Тут девица изгибается змеей и кажет зеркалу затылок.
– Ишь рюш-то как измяла! – замечает матушка, тыкая пальцем в щеку дочери.
– Ах, постойте, поправлю! Нет, маменька, как квартальничиха Трегубиха пялила на шляпку глаза: кажется, так бы вот она и съела меня!
– Тсс.
– Даже Геклов, маменька, все это заметил.
– А был?
– Был. Очень антересный такой; сюртук новый сшил; говорит: награду дали.
– А из Курносовых были кто?
– Сенька был. Все около Перхуровых жался.

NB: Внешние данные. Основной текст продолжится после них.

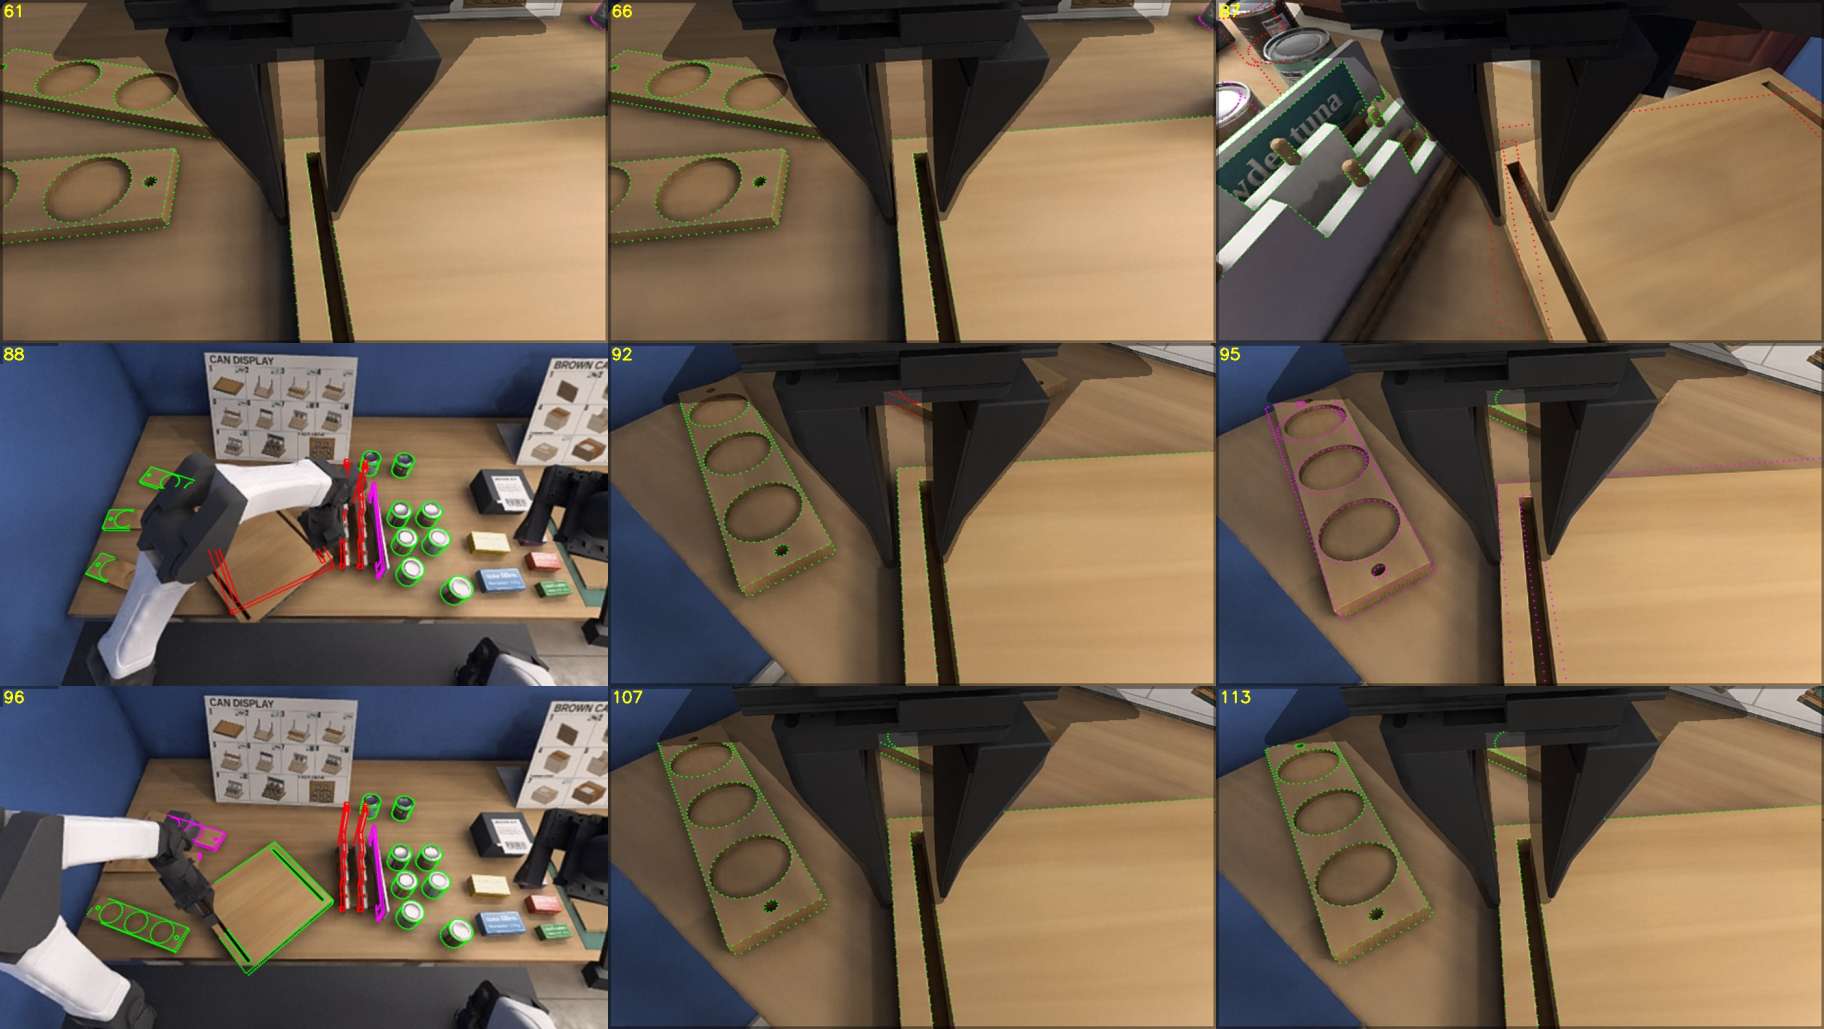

После некоторого молчания дочка, как бы вдруг вспомнив, возопила:
– Ах, маменька, Танька-то перхуровская, – вот смеху-то все положили!..
– А что?
Маменька даже рот разинула.
– Вообразите, тоже шляпку себе переделала… И ведь вот дурища-то: перьев этих разных насажала, цветов, тюлю, – просто страсти! Все, кто ни взглянет, едва удержаться может…
Маменька всплеснула руками от ужаса.
– Нет, я этому Сеньке Курносову, клянусь, башку сломлю! – свирепел Перхуров-отец, прикладываясь к анисовой.
– Если ты мне шляпку не купишь, то вот сдохни я на сем месте, если не продам твой сюртук и не куплю тогда сама! – стращала квартальничиха Трегубиха своего благоверного. – Чтобы я допустила какой-нибудь падали Переполоховой передо мной важничать, – ни за что в свете!
– Ни на ком, папенька, такого сюртука не было, – прикладываясь к руке отца, восклицает довольный Геклов. – С праздником, папенька-с! Ей-богу, папенька, ни на ком такого не было-с.
– Опять, вдоль вас разорвать, пирог-от сожгли! – выносит купец Круглотелов.
– Да ведь, Кузьма Митрич, пошла я к обедне, и сколь Матрене ни наказывала, она меня не слушает, – уныло бормочет супруга.
– А вот я вдругорядь, ежели эвдакой мне подадите, так, лопни глаза, в морду али еще и того плоше! Право слово, сделаю! Что это за каторга в самом деле: ждешь, ждешь праздника, ровно бы утехи какой, – а они, на-ка: угольев тебе заместо божьего дара подвалят.
– Что, Гордеевна, где была-побывала? – судачит у калитки востроглазая бабенка.
– Ох, уж и не говори! Как только ноги меня носят, дивлюсь…
– У обедни поди была?
– Была давеча.
– Ну что?
– Да что, – один грех. Веришь ли, мать, подходит ко мне этта Бадейчиха, насурмленная да набеленная, и целоваться лезет. Ну, при народе, известно, должна была…
И Гордеевна жестом пояснила свое безвыходное положение.
– Вот уж правду, верно поют наши парни про этих-то щеголих:
Щикатуров нанимали,
Свои рожи натирали…
– Еще какую правду-то, волдырь им на нос!..
Так, склеенное было поутру согласье нашего прихода начало мало-помалу расползаться; и чем дальше время шло за полдень, тем ожесточеннее и усиленнее шли пересуды кумушек, так что наступивший тихий летний вечер застал лишь повсюдную злобу, накипевшую в долгий, жаркий день.
Не умирит ли хоть ночь ваши горящие гневом души, любезные моему сердцу сограждане!